When the day came, Mirovich faced death with serenity, so much so that many eyewitness were certain that he would be pardoned at the last minute. Mirovich’s behavior during his final minutes suggested that he thought so, too. He stood next to the block, exuding calm, while the crowd waited, expecting the arrival of a messenger from the empress bringing an order to commute the sentence. When no messenger arrived, Mirovich laid his head on the block. The executioner raised his axe and paused. Still no one came. The axe fell. Mirovich’s remains were left on public display until nightfall, when they were burned.
The details of the Mirovich conspiracy were never made public. The two guards, Vlasev and Chekin, were rewarded with promotion and seven thousand rubles each for “loyally performing their duty.” The sixteen soldiers who had been under their command guarding Ivan in the inner Schlüsselburg citadel each received one hundred rubles; in return, they pledged not to speak of what they had seen and heard.
In Russia, public doubts regarding the empress’s role in Ivan’s death could be m
anaged. Within the Russian government, the court, the nobility, and the army, the opinion was that whether or not Catherine bore some responsibility, she had done what had to be done. In Europe, however, where Catherine had been working to present herself as a daughter of the Enlightenment, it was not so easy. Some supported what Catherine had done; others disapproved; some both approved and disapproved. Madame Geoffrin, the leader and hostess of the dominant literary and artistic salon in Paris, wrote to Stanislaus Poniatowski in Poland criticizing Catherine for becoming too involved in the trial and sentence. “The manifesto she [Catherine] has issued on the death of Ivan is ridiculous,” she said. “There was no necessity of her saying anything whatever.

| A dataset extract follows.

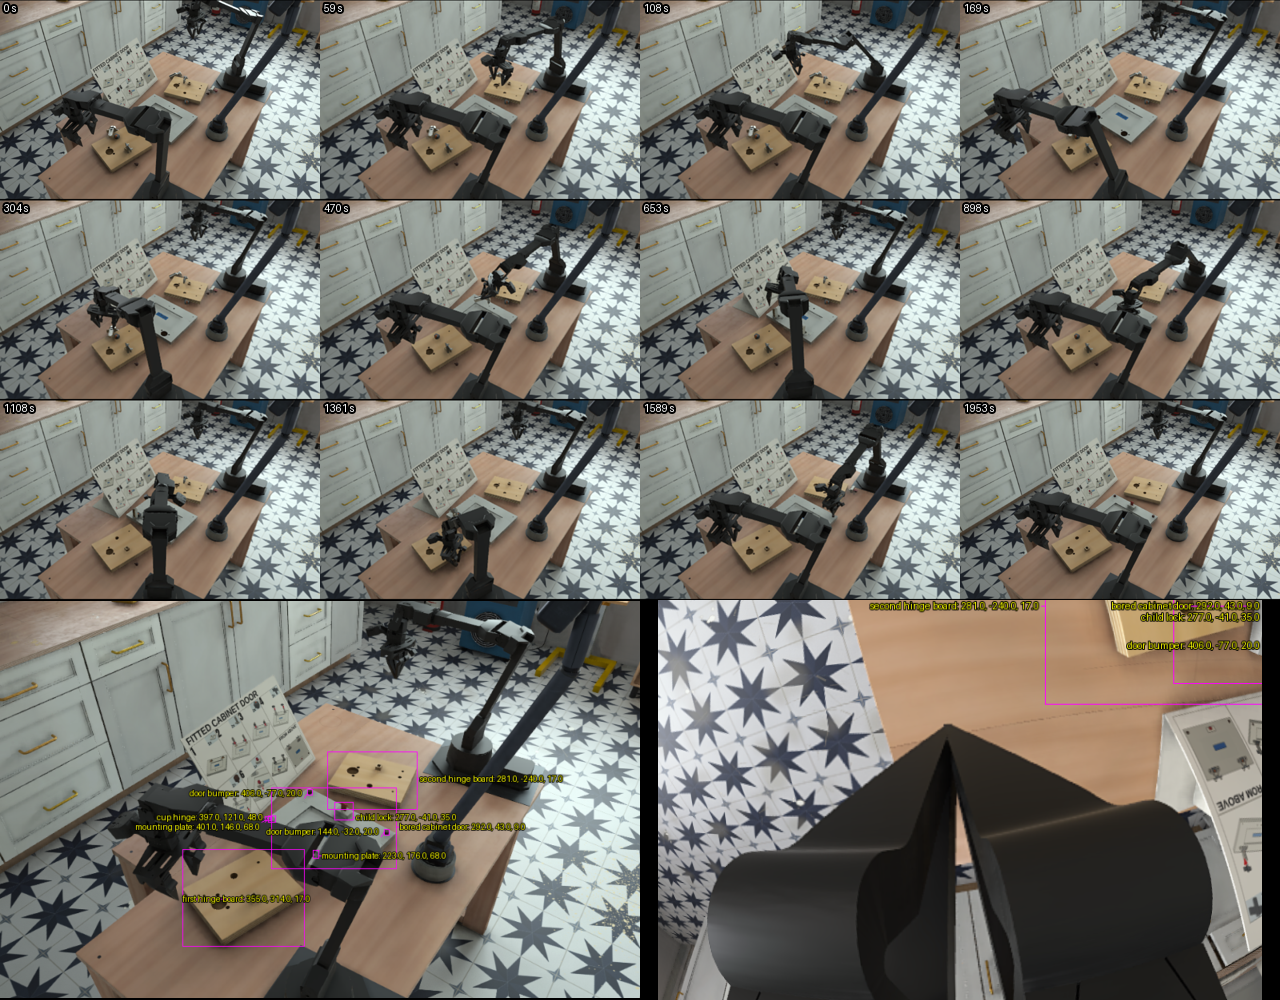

Mirovich’s trial was entirely sufficient.” To Catherine herself, with whom she occasionally corresponded, Madame Geoffrin wrote, “It seems to me that if I were on the throne, I should wish to let my actions speak and impose silence on my pen.”
Offended by these judgments from afar, Catherine fired back:
I am tempted to say to you that you discuss this manifesto as a blind man discussed colors. It was never composed for foreign powers, but to inform the Russian public of Ivan’s death. It was necessary to say how he died. To have failed to do so would have been to confirm the malicious rumors spread by the ministers of courts which envy me and bear me ill will.… In your country, people find fault with this manifesto; in your country they have also found fault with the Good Lord, and here people sometimes find fault with the French. But it is nonetheless true that here this manifesto and the criminal’s head have put an end to all fault-finding. Therefore, the purpose was accomplished and my manifesto did not fail of its object. Therefore, it was good.